Он поднялся, отнял руку ото рта, снова посмотрел прямо в глаза Наргис, а потом через несколько невыносимо долгих мгновений, пока она не могла даже вдохнуть свободно, сказал:
– Я прислал тебе редкий нарцисс, белый с алой сердцевинкой. Наргис, любовь моя, если ты меня боишься, значит… я опоздал? Он был здесь?! Мой… брат?!
– Аледдин! – вскрикнула Наргис раненой птицей и бросилась к нему.
Три шага – много или мало? Она ждала целую вечность, чтобы их сделать, и теперь они показались невозможно длинными. Три шага – и вечность разлуки оказалась позабытой, словно ее никогда не было.
– Аледдин… – прошептала Наргис, пряча лицо у него на груди. – Ты пришел…

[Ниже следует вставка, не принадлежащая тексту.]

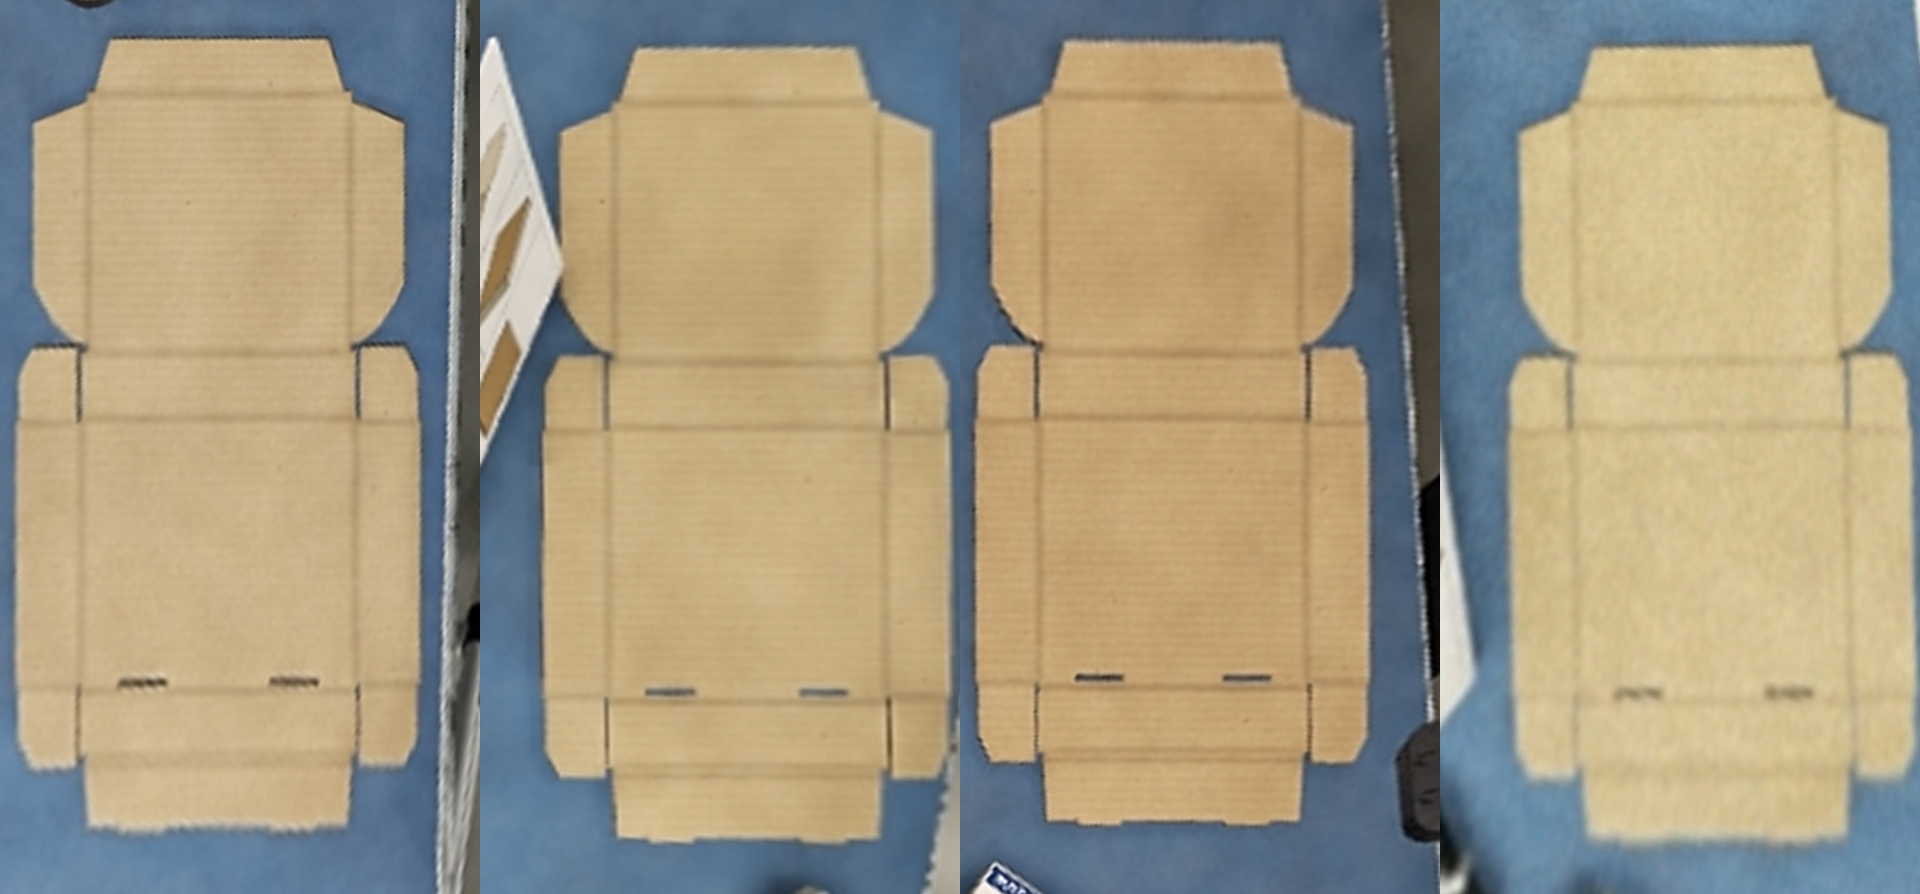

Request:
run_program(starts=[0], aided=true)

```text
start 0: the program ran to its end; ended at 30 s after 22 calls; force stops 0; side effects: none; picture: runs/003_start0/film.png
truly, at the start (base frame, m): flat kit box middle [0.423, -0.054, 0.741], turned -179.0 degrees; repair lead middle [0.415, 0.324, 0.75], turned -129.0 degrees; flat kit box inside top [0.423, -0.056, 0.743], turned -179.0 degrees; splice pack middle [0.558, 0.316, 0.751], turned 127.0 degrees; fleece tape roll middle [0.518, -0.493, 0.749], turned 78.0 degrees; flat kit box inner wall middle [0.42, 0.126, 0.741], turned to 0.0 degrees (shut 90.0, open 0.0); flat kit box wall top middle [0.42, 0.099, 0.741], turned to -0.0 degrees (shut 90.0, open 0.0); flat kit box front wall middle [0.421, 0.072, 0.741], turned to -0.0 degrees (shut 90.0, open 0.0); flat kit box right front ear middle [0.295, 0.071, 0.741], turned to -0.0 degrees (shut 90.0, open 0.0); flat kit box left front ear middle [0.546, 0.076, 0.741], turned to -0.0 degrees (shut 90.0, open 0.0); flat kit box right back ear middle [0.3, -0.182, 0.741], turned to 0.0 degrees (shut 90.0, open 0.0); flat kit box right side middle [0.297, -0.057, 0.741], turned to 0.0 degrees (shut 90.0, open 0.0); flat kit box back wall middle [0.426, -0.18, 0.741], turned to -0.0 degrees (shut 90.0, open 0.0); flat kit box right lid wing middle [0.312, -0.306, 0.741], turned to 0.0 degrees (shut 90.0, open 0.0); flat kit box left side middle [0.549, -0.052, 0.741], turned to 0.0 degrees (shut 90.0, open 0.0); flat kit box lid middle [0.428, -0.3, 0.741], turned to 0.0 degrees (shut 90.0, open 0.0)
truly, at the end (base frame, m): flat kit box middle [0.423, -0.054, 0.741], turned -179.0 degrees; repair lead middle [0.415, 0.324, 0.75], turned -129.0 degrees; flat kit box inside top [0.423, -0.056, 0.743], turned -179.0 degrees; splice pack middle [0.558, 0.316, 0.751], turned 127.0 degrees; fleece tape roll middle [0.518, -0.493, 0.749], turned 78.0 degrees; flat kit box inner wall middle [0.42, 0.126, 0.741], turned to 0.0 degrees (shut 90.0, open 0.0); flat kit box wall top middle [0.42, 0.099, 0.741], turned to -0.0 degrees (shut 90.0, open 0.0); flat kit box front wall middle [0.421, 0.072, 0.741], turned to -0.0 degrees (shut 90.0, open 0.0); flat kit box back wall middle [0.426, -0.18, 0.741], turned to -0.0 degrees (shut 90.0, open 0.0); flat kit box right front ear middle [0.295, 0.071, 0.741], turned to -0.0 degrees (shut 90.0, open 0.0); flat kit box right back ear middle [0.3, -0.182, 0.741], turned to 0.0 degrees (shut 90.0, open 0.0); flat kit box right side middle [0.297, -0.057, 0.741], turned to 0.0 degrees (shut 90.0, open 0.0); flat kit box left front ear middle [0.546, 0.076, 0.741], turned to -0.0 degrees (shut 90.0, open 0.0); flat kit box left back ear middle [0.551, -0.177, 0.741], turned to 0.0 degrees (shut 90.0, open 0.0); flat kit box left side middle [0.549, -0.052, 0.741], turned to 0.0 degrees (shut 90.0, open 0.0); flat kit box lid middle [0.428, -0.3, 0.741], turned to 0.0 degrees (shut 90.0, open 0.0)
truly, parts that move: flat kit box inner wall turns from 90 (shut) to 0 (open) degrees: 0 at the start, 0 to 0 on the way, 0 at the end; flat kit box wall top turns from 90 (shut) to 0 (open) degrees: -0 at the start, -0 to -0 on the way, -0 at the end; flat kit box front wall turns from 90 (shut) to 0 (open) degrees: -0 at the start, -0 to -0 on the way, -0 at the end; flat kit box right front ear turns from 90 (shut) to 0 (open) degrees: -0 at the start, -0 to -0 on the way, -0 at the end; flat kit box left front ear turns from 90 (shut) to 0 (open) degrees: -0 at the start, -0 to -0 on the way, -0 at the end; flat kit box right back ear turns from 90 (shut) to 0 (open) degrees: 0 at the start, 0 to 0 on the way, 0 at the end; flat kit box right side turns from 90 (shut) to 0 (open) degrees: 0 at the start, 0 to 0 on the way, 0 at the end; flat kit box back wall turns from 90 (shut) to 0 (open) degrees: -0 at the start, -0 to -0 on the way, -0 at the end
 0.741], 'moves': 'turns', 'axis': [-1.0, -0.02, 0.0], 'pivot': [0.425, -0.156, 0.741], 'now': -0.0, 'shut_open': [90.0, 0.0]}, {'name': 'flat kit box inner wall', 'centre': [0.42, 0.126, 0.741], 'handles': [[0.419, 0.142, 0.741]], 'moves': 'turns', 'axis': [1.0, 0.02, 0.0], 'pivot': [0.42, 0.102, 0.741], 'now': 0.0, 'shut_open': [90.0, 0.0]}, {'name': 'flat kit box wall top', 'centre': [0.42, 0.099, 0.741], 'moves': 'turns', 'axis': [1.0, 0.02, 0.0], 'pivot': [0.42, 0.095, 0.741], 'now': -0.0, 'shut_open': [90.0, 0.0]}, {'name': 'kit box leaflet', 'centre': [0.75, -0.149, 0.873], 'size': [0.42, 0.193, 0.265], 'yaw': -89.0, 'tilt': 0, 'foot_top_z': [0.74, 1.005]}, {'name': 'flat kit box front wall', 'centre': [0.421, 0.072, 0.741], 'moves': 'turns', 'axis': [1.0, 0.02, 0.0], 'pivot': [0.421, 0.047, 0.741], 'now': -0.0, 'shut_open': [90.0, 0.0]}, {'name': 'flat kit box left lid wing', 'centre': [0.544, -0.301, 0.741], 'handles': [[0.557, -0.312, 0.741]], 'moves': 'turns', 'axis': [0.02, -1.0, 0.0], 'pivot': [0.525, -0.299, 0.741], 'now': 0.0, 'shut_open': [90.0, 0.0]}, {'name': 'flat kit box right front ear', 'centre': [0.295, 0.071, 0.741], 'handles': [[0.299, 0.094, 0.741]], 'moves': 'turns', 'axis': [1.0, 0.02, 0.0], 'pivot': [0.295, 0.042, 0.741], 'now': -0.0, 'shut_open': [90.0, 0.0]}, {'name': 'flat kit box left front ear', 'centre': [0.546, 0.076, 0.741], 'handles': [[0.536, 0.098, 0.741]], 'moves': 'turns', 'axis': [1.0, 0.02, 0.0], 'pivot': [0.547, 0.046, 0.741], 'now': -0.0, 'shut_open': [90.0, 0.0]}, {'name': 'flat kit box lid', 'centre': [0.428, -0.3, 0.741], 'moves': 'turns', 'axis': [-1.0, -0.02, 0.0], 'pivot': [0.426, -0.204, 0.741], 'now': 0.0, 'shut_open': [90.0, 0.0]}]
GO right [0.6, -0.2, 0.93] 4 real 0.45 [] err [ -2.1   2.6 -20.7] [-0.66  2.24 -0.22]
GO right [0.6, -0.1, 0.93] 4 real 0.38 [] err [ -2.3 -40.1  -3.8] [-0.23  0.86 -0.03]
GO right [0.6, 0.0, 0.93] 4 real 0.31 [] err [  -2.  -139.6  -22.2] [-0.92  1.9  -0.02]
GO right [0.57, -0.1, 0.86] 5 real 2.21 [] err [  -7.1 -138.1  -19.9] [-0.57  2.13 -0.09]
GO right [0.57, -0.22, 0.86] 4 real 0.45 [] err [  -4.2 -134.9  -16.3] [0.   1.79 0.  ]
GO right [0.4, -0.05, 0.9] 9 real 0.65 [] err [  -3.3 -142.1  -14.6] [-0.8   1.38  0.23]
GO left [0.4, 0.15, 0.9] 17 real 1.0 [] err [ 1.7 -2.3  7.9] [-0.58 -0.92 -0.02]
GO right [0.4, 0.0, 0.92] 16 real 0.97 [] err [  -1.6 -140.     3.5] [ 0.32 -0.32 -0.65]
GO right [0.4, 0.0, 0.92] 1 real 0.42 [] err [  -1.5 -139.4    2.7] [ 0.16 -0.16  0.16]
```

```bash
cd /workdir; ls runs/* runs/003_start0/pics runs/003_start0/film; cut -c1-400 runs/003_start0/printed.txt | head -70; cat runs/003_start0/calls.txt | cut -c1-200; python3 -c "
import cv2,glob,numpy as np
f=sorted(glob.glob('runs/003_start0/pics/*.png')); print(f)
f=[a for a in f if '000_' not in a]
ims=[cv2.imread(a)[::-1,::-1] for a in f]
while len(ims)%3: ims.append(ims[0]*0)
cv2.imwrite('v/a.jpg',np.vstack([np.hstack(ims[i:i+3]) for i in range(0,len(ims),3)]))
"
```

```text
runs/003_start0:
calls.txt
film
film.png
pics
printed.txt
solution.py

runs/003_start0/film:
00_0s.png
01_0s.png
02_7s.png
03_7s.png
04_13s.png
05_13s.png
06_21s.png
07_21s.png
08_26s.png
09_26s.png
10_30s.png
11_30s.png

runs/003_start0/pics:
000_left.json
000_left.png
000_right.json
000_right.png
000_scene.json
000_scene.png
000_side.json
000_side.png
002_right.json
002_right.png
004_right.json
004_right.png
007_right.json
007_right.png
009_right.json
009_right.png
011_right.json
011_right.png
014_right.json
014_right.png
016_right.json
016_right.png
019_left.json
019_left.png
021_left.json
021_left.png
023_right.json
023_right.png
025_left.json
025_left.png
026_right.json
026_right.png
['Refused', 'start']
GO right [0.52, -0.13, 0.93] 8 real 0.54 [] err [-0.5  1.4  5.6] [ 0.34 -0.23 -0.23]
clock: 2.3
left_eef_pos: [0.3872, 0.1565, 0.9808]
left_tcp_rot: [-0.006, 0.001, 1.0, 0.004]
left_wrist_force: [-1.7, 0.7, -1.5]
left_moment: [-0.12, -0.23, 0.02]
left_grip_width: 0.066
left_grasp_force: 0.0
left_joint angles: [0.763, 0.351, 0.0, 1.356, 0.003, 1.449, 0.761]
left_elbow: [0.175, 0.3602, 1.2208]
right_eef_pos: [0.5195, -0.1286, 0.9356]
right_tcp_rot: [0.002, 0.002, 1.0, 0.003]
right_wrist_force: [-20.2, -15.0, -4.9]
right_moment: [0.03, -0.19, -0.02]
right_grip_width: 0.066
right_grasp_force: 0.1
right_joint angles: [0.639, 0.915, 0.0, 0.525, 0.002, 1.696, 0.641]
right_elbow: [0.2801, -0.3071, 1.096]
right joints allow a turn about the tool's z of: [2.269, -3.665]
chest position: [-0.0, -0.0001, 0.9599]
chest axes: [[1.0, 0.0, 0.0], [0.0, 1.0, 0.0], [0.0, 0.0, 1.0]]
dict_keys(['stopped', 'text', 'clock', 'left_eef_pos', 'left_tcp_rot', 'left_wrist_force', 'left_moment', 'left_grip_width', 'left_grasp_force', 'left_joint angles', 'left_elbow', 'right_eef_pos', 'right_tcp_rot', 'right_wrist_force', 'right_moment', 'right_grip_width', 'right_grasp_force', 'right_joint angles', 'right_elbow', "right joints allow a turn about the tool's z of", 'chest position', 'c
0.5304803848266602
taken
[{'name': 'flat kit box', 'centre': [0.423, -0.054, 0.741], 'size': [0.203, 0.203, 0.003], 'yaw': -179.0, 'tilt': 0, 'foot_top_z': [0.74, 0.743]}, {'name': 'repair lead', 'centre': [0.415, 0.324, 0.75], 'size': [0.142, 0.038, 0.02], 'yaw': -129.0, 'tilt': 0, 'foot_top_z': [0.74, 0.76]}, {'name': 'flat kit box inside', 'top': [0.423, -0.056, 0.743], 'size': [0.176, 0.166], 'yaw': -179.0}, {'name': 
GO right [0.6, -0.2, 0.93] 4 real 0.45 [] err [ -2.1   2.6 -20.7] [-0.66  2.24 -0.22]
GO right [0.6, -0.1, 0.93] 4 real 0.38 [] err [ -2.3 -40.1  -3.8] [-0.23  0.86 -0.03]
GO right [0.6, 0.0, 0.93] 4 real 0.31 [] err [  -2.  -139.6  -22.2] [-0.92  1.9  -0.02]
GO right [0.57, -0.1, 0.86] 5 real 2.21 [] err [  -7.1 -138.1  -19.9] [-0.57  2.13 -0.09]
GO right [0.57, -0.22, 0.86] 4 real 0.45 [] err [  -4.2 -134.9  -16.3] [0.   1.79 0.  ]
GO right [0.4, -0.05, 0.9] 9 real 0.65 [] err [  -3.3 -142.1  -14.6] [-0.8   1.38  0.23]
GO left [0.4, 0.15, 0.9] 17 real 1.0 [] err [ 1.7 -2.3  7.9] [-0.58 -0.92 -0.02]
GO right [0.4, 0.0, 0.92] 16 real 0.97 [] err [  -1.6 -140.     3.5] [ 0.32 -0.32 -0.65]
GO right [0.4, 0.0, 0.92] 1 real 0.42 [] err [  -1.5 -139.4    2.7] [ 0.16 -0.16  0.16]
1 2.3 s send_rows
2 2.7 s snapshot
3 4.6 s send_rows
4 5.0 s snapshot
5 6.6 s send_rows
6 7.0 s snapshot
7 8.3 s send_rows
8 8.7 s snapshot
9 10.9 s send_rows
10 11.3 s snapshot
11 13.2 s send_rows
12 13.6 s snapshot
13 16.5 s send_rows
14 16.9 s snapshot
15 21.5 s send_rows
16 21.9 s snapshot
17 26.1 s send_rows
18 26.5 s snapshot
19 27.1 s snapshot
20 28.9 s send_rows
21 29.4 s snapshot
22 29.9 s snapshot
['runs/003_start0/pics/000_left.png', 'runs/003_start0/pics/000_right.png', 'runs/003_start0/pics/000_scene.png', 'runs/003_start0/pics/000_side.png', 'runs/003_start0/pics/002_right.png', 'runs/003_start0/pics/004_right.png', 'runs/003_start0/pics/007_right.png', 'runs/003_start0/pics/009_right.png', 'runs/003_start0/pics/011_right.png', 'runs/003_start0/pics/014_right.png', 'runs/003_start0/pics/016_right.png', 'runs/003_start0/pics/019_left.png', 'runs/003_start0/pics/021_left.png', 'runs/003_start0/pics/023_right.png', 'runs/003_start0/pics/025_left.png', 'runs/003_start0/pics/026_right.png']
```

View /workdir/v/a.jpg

Сильные теплые руки обнимали ее за плечи, баюкали, как ребенка, а Наргис плакала, слезы текли свободно, без рыданий, заливая ее лицо и унося с собой затаенный страх, который она так долго не могла никому показать. Аледдин вернулся, и теперь все наконец будет хорошо! Ну не может ведь не быть, правда?
– Как ты… почему ты здесь? – проговорила она наконец, поднимая лицо. – Почему не написал, что приедешь?
– Прости, сердце мое, – улыбнулся он виновато. – Наргис, мои звезды и ветер… Прости! Я не мог тебе написать, побоялся, что письмо перехватят. И в сад к тебе прокрался как вор… Простишь ли?
Она знала, что должна ответить красиво и учтиво, как надлежит невесте, встречающей жениха. И слова подходящие сами просились на язык, не зря же прочитано столько книг. Что вором он стал давно, украв ее сердце… Или нет, она ведь сама это сердце отдала! Лучше сказать, что не может быть вором тот, кого давно ждут здесь как хозяина… Или…
Но Наргис лишь покачала головой и снова прижалась щекой к тонкой шерстяной рубашке, чувствуя тепло, идущее от Аледдина. Нет, она не хочет заемных слов и клятв, украденных у чьей-то любви, пусть и в самых красивых поэмах. Ничего чужого! И если невозможно выразить все, что она чувствует, значит, придется молчать. Лишь бы сердце не разорвалось от сладкого счастья.
– Наргис… – шепнул он снова, шевеля дыханием волосы на ее макушке.